The NFL’s experience with COVID-19 unfolded, as one source explained it to PFT late Saturday, like an average golfer who somehow managed to finagle a par on each of he first three holes of the course. Despite the early success, a triple-bogey was always inevitable.

The triple-bogey has now arrived.

The outbreak in Tennessee, followed by potential outbreaks with the Patriots and Saints, show that a soft bubble was never going to work. Every night, with every team, roughly 170 players, coaches, and essential staff go home. “That’s 170 different stories,” as one source put it. “Every night.”

It was inevitable that those 170 people per team eventually would, while away from the facility, get exposed to the virus, either by going somewhere they shouldn’t have gone (e.g., the Raiders) -- or simply by living with someone who was exposed to the virus at work, school, the store, etc.

That’s why a soft bubble was never going to work.
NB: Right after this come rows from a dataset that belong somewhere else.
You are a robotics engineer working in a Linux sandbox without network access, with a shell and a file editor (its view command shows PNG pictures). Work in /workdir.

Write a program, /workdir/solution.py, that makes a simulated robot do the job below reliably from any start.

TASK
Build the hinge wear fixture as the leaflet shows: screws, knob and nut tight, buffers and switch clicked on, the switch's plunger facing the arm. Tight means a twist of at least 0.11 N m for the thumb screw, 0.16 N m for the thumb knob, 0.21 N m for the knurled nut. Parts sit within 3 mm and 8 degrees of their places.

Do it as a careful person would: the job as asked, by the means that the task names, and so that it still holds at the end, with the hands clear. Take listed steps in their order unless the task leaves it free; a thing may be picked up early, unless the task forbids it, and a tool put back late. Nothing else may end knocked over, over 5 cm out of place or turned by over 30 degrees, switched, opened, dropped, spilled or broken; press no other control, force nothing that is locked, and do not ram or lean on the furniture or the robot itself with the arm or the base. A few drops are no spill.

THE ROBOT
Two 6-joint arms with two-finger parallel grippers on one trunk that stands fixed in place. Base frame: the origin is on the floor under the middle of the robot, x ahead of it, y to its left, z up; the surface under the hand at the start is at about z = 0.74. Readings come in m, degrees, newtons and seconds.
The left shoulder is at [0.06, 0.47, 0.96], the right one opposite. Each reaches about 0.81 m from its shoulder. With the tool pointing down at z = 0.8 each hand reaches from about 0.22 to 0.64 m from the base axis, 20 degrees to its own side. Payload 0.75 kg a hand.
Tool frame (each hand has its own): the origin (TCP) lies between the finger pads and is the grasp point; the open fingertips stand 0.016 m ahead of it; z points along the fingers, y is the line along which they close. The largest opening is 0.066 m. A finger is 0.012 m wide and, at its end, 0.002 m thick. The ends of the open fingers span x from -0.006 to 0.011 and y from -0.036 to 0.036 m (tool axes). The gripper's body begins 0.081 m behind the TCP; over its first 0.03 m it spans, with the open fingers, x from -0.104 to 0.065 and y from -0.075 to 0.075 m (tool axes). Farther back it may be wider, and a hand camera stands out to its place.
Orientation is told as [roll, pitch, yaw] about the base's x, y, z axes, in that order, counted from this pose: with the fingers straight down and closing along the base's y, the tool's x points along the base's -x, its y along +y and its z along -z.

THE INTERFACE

And that’s why the only way to save the 2020 NFL season is to pull all teams in a hard local bubble, keeping everyone critical to the operation in a hotel so that those 170 stories won’t play out, night after night when the players, coaches, and other employees go home, potentially get exposed to the virus, and then return to work.

The NFL has been willing to create 32 hard bubbles. The NFL Players Association has not been willing to do it. Unless the NFLPA changes its position immediately, games will be lost, game checks will be forfeited, and the season potentially will be stopped dead in its tracks.